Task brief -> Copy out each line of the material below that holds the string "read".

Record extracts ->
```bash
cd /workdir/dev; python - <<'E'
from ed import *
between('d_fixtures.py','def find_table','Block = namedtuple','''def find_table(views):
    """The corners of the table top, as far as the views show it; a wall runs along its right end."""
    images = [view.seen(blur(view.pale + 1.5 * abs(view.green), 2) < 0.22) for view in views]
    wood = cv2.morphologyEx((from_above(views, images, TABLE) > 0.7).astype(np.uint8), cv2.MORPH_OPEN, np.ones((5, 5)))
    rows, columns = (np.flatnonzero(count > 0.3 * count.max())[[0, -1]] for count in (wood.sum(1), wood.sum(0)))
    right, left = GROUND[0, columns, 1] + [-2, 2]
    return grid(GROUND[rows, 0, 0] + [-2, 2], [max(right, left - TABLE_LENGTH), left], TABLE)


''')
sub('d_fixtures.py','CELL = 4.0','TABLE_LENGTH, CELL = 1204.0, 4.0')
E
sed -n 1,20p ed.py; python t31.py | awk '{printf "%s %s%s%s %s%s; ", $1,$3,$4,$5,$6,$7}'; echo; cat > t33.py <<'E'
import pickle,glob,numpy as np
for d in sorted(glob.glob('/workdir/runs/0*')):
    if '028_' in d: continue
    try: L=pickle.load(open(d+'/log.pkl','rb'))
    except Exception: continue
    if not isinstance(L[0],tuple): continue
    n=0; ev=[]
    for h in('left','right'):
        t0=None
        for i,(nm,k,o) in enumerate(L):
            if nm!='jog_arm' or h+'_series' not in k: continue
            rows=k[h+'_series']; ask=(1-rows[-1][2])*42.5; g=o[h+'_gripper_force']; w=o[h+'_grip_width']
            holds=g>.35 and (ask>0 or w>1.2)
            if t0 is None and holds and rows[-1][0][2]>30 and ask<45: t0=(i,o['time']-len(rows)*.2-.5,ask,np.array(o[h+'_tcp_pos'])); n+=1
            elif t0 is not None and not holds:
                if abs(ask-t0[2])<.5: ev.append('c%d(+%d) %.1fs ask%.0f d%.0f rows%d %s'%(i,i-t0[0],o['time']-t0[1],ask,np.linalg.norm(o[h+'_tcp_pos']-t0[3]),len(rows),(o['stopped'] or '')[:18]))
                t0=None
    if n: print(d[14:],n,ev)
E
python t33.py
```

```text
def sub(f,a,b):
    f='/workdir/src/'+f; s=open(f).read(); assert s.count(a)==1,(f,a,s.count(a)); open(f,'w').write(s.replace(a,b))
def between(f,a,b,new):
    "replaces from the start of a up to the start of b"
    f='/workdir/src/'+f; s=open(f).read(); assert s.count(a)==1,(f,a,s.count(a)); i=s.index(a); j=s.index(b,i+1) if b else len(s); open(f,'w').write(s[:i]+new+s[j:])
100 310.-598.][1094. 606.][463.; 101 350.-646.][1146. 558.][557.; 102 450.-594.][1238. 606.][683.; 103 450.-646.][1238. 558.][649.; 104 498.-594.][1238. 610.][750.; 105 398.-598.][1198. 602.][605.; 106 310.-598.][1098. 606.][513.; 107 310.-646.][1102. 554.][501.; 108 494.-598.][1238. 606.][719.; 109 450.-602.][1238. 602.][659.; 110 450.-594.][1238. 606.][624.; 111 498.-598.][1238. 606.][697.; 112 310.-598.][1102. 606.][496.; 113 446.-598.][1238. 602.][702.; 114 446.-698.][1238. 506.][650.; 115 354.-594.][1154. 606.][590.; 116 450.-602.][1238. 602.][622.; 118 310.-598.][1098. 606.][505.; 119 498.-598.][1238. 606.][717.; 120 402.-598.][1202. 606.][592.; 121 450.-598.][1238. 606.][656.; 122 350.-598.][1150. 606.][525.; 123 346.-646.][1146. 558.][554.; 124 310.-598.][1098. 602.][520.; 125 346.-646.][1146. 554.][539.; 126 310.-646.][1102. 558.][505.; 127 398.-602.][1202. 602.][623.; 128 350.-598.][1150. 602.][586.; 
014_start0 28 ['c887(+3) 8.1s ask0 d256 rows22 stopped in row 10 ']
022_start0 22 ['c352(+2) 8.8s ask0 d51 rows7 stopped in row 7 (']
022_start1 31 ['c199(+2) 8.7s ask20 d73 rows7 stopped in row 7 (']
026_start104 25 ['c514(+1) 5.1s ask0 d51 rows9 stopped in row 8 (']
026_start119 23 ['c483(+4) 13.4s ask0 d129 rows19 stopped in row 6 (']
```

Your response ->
    f='/workdir/src/'+f; s=open(f).read(); assert s.count(a)==1,(f,a,s.count(a)); open(f,'w').write(s.replace(a,b))
    f='/workdir/src/'+f; s=open(f).read(); assert s.count(a)==1,(f,a,s.count(a)); i=s.index(a); j=s.index(b,i+1) if b else len(s); open(f,'w').write(s[:i]+new+s[j:])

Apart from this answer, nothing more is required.